In all the years of being involved in different projects, I have often been faced with recurring questions about filament winding products:
- Is GRP the same as FRP?
- What about RTRP?
- Which types of resins exist?
- What about the reinforcement?
- And what about the aggregates and the fillers?
Unfortunately, filament winding products are not widely known. If engineers understood the advantages of these products, they would recommend them more often than they do today!
A good way to learn about these products is to start with clarifying some of the concepts:
The Reinforced Thermosetting Resin Pipe (RTRP) is also known as the GRP (glass reinforced plastic) pipe or FRP (fiberglass reinforced plastic) pipe. Due to its unique characteristics, it offers a range of advantages over the pipes that are made of traditional, currently used, materials. When it is properly designed and installed, it can give the system the performance required at minimal costs.
FRP/GRP is a composite material.
But what does composite mean? Let’s clarify.
Composite means “consisting of two or more distinct parts”. Composites are an engineering material that consists of a thermosetting resin (the matrix) and a fiber reinforcement. A liquid resin is combined with a fiber reinforcement in the manufacturing process, which is then cured into a solid laminate.
There are many types of resins and reinforcements and each of them imparts its specific properties to the composite GRP product. To be more precise, there are at least 6 major family groups of resins used in the composites fabrication.
These include polyester; vinylester; modified acrylic; epoxy; phenolic resin; and urethane resin systems. The list goes on, however, it is important to note, that each of these resins possesses its own specific performance characteristics.
Why so many resins?
My partner Eng. Fabio Fracasso, an expert in composite materials, would say: “Tell me what you need and I will tell you what to use.”

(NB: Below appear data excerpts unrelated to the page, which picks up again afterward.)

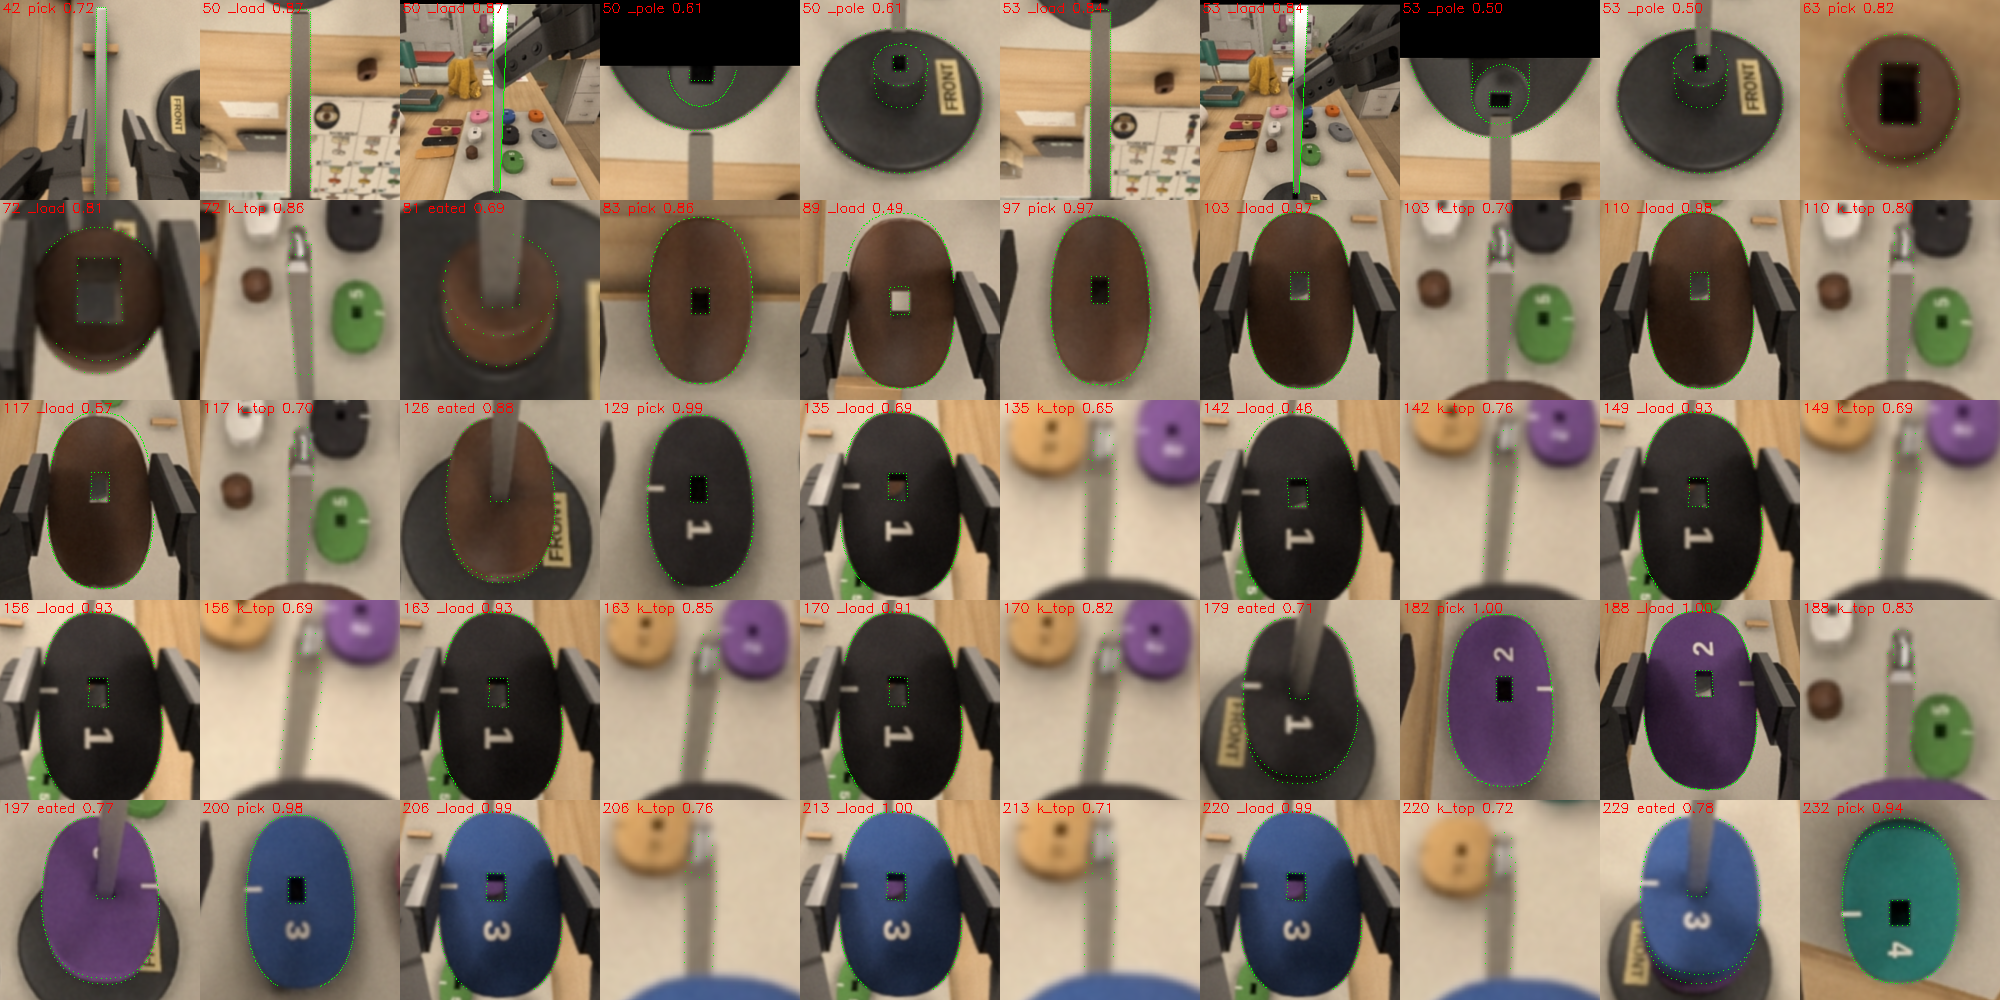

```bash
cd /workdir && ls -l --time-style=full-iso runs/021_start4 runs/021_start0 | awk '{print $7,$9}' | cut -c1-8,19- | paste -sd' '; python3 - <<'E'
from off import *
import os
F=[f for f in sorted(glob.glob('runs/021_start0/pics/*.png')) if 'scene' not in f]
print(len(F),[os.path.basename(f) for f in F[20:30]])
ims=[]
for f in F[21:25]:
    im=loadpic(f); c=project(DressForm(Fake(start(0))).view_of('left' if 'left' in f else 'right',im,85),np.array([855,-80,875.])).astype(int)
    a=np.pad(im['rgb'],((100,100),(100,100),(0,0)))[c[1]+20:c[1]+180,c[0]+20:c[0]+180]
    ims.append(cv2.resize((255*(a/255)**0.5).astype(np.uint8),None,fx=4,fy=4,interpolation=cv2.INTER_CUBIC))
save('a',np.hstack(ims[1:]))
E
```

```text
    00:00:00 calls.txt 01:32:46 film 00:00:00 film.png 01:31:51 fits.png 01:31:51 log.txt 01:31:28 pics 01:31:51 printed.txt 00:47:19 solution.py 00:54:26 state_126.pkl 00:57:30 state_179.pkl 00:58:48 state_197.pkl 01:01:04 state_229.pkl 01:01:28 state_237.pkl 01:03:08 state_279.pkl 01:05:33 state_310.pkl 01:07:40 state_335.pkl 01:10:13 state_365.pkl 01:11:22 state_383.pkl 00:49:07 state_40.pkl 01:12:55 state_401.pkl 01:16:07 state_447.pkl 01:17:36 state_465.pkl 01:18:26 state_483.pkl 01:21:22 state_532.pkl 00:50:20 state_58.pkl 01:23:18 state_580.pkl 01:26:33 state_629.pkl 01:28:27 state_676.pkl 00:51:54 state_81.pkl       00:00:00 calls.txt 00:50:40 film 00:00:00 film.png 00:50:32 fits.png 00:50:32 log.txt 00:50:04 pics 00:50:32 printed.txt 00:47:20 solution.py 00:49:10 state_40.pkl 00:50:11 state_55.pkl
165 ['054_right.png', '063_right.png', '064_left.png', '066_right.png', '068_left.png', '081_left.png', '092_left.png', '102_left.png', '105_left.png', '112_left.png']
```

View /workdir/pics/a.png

The resin system is selected on the basis of the functional and cost requirements of the product. For example:
- a vinylester resin should be used, If the corrosion resistance characteristic is a priority;
- the epoxy is recommended, when it is critical to achieving high strength;
- the polyester resin is most commonly used if there are issues with cost vs. performance.
Inside the family of polyester resins alone, specific formulations will be used for attaining aesthetic properties, for achieving enhanced corrosion resistance or the resistance to elevated temperatures, as well as a decrease in costs.
What about the reinforcement?
There are many reinforcement fibers used in composites, with glass fiber being used the most. However, for specific high levels of performance, advanced fibers such as kevlar or carbon fiber are used. They offer good properties, but of course, for a higher price.
Inside the family of glass fiber, there are many “styles” of reinforcement. Depending on the molding process and the strength requirements of the product, there are many options. Glass fiber can be applied with random fiber orientation in the form of a chopped strand mat. There are also lightweight textile fabrics, heavy woven materials, knitted fabrics and unidirectional fabrics all of which serve specific purposes in composite design.
To maximize the benefit-to-cost ratio of composite products, the component materials must be custom tailored for the application.
And what about the aggregates and the fillers?
In addition to the polyester resin and glass fibers, aggregates and/or fillers can be used in the production of the GRP pipes. The aggregate that is added to the fiberglass/resin laminate is generally siliceous sand complying with special requirements. Such pipe is called Reinforced Plastic Mortar Pipe (RPMP).
The filler is a compound generally added directly to the matrix before building the laminate. It serves to improve different properties of the pipe (thixotropic agents, fire retardant, pigment, etc.).